The new paradigm shifts this dynamic by leveraging the region’s other abundant resource: sunlight. The rise of “Ag-Desal” (the coupling of solar power with desalination for agriculture) is transforming the desert sun into “liquid gold.” This approach allows for the creation of new freshwater sources without draining ancient, non-renewable aquifers or expanding the carbon footprint.

The Ag-Desal Revolution

Leading this revolution are companies that view the harsh environment not as a deficit but as an engineering constraint to be overcome. “Red Sea Farms,” a spin-out from King Abdullah University of Science and Technology, is a prime example. They challenged the assumption that plants require fresh water for all processes.

Their research found that up to 90% of water in desert greenhouses is used for cooling rather than irrigation. In response, they developed technology that uses saltwater for cooling and heat-blocking glass to reduce energy loads, meaning only the water actually absorbed by the plants needs to be desalinated. This innovation slashes the energy and freshwater footprint of desert agriculture, making it economically viable to grow produce like tomatoes and berries in the middle of a wasteland.

Simultaneously, companies like “Pure Harvest Smart Farms” are adapting high-tech Dutch greenhouse models to the Gulf. They utilise positive-pressure climate control to create hermetically sealed environments where the external heat is irrelevant. This allows for the year-round production of premium fruits and vegetables that were previously imported via air freight.
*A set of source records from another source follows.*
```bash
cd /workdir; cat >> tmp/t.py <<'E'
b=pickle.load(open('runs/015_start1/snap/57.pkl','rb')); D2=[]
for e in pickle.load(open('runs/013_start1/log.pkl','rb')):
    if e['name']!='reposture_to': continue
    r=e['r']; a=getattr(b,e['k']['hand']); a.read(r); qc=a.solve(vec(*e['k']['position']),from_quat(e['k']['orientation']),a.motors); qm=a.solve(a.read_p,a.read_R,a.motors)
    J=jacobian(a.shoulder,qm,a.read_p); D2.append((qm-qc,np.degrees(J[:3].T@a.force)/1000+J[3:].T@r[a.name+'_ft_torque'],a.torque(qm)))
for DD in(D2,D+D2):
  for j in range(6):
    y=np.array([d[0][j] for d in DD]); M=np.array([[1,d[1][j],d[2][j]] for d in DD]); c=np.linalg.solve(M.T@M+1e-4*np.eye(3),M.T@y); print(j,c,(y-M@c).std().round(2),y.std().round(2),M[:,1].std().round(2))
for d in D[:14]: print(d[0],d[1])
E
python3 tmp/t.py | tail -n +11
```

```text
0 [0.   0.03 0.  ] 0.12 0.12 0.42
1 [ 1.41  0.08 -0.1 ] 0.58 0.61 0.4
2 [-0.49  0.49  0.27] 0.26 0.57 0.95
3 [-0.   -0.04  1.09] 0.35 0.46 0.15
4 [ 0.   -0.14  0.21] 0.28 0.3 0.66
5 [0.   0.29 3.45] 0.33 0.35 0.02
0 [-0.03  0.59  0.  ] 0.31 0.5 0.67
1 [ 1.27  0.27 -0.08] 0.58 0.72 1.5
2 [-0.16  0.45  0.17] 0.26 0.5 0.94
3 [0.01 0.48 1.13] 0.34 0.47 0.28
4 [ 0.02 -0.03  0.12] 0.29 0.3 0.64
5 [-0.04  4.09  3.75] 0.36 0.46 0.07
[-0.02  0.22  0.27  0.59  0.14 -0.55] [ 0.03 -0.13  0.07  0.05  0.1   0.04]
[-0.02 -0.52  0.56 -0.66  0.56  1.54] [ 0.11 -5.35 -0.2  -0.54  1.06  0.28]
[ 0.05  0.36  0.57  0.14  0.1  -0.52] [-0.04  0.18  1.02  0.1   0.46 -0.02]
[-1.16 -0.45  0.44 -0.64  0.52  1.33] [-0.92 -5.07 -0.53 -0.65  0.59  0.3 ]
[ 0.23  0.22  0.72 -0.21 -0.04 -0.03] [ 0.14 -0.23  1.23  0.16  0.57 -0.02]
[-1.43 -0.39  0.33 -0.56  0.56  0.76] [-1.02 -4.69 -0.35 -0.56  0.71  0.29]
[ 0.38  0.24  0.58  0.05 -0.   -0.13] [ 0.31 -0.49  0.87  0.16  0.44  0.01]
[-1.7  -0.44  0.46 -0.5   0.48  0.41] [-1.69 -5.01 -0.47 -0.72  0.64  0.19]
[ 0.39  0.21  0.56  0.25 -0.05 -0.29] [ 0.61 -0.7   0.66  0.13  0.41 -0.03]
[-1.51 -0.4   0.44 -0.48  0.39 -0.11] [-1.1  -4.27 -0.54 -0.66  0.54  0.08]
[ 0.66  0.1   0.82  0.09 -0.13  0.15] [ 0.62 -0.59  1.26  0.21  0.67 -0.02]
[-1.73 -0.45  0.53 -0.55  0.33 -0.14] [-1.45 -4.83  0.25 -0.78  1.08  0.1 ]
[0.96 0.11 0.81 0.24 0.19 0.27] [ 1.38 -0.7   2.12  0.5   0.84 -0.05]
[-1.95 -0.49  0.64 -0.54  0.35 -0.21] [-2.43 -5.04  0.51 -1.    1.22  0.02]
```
By treating food production as a manufacturing process fuelled by solar energy and desalinated water, these companies are effectively engaging in import substitution. They are proving that with the right technology, the desert can be as productive as the fertile plains of Europe, provided you have the energy to power the transformation.

Liquid Gold And National Resilience

The concept of “liquid gold” extends beyond a metaphor for water; it represents the financialization and strategic value of water technology. As water becomes a manufactured commodity through solar desalination, it is beginning to be valued like oil.

Financial markets are developing water futures, and the technology to produce water is seen as a primary hedge against future volatility. For the Gulf states, investing in Ag-Desal is a way to future-proof their societies.

The strategic implications are vast. By decentralising water and food production into clusters of high-tech greenhouses, nations make their food systems harder to disrupt than if they relied solely on centralised ports or massive utility plants. The “Ag-Desal” sector is attracting significant investment because it solves the dual challenge of carbon emissions and food security simultaneously.

Ultimately, “High-Tech Survivalism” is about rewriting the rules of habitation in the desert. It moves the region away from an unsustainable reliance on fossil aquifers and imported calories toward a closed-loop system powered by the Sun.

As these technologies mature, they are likely to be exported to other water-stressed regions, positioning the MENA region as a global leader in climate adaptation technologies. The survival of these nations no longer depends solely on what lies beneath the sands, but on how effectively they can harness the Sun above them.